Ok, here are some quick notes on Qora v. Nxt (I've looked at both sets of code a little while this evening.)

Initial Impressions

I can not rule out, beyond certainty, that this wasn't cloned but I can easily verify that if this started from a Nxt fork, a TON of work has been put in modifying the code.  Qora is organized completely differently than Nxt.  From the application entry point, all initialization methods execute completely differently.  If Qora took Nxt, he heavily modified it beyond recognition.

Personally, I've suspected that this wasn't a clone and I've never seen any reason not to trust Qora's claims.  So far, this seems to be likely true-- this is not a fork and is "new source".

Cryptography Analysis

Nxt uses SHA-256 to hash passphrases and then Curve25519 and SHA-256 again to create public/private key.  It signs it's data using, EC-KCDSA.

Qora is a bit of a different beast.  I'm still digging into this section of code but if my quick-scan of DB, Crypto and Account files has produced an accurate understanding, your wallet seed is a random value, stored to a secure DB. Each time a new account is generated, a nonce is appended to the the seed, and a new address is calculated and stored in the DB.

Specifically, an address account is generated by taking the Nonce+seed+Nonce value and double-SHA-256 hashing it to produce a unique account seed.

Next, a Key pair is generated using Ed25519 key pair creation, from the account seed.  To be clear, Ed25519 is slightly different than Curve25519 (which is what Nxt uses.)  After the Pub/Privkey pair is generated,the application takes the RIPEMD160 of the SHA-256 hash of the pub-key.  NExt, Qora prepends a version byte to this hash and then double, SHA-256 hashes the byte array and finally appends the first four bytes of the new hash, to the former.  These last four bytes are used as an account checksum and are used for account ID validation.

This process of a account generation is significantly different than Nxt.  Obviously, Qora makes use of a wallet, where Nxt does not.  Still, the process of creating a payment address is far more robust than Nxt.  In fact, this process is almost-exactly how BTC addresses are created, rather than Nxt.  The only variation is that the version byte is likely different (which results in the "Q" at the beginning of the address) and Ed25519 keys are used by Qora where ECDSA keys are used by BTC and it's clones.

Forging

First, let me go ahead and say that forging is something that I've never looked into deeply. I  understand the very high-level nature of it and I very much understand the big differences between traditional "1.0" coins and these new PoS "2.0" coins.  My notes on forging will, therefore, be very basic sense I know so little about the nuts-and-bolts.  Regardless, here are my observations.

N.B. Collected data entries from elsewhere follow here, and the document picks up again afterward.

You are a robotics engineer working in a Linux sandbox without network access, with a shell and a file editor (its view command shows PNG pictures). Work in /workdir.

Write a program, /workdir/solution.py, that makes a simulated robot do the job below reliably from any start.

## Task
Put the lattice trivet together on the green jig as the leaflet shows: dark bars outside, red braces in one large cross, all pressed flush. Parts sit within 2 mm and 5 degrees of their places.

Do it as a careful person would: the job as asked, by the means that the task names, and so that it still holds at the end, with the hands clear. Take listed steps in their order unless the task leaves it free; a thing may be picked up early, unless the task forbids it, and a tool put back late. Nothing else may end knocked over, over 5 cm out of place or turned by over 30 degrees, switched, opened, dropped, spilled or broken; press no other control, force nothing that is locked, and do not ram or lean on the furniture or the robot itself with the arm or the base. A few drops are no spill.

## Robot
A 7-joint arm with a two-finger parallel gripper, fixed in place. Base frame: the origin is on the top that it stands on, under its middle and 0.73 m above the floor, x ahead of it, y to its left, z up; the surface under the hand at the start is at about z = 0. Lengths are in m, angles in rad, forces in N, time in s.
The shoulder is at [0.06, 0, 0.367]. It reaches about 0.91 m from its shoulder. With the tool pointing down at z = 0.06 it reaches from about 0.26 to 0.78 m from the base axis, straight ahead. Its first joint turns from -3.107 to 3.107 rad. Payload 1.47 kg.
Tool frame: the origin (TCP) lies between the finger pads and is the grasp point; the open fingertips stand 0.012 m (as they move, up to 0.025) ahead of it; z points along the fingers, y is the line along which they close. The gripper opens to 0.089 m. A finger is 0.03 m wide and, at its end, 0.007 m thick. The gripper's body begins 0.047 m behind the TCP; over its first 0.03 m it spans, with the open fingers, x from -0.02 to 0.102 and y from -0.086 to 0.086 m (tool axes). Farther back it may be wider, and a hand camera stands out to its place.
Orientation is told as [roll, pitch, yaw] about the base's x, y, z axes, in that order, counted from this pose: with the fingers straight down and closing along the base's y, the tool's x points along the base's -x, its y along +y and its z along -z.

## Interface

The code is significantly organized in a different manner.  At first glance, I think Nxt and Qora us a completely different approach to come up with similar results.  Again, Qora is more succinct than Nxt.  I'll have to take a while longer to dig into this but since I can't seem to figure out how to build and debug java code through eclipse (Tongue yeah, pretty basic stuff, I know...) I can't run the code and step through this portion to clarify what's going on.  All I can verify is that Nxt vs. Qora looks completely different.  Also, Qora makes use of the global "Generating Balance" to determine the block Target.  From my scan of the Nxt code, no such value is used.  I think there is a bit more randomness to Nxt than their might be of Qora, but I won't stand by that.  Qora basically looks at the time since the last block, the forgers personal balance and the total balance of forging accounts.  It then uses a fairly straight forward process to test if a block has been forged.

I haven't been able to figure out what Nxt does.  This isn't because of poor Nxt coding.  It's because I don't have the time to look into it.  If a Nxt guru is around, please comment.

Final Thoughts

My vote is, no, this is not a clone.  If Qora was inspired by Nxt, I would make the guess that he read up a lot on it, possibly read through the source and thought "I can do that" and gave it a go at writing his own application.  Qora uses mostly different libraries and is structured significantly different. 

I also assume that Qora is a professional day-time coder, who works with a team of devs at a software firm or possibly large company.  Nxt feels like good, solid code, but it doesn't adhere to strict practices that big-team developers tend to follow since they are use to having to organize and share  code with co-workers.  I know that open source projects are often shared across devs, but having worked in both environments I can attest that "good" developers, in both areas of software engineering tend to have different coding approaches and styles because requirements differ.  Qora feels like it's written by an experienced, professional business coder, while Nxt feels like a large, open source project.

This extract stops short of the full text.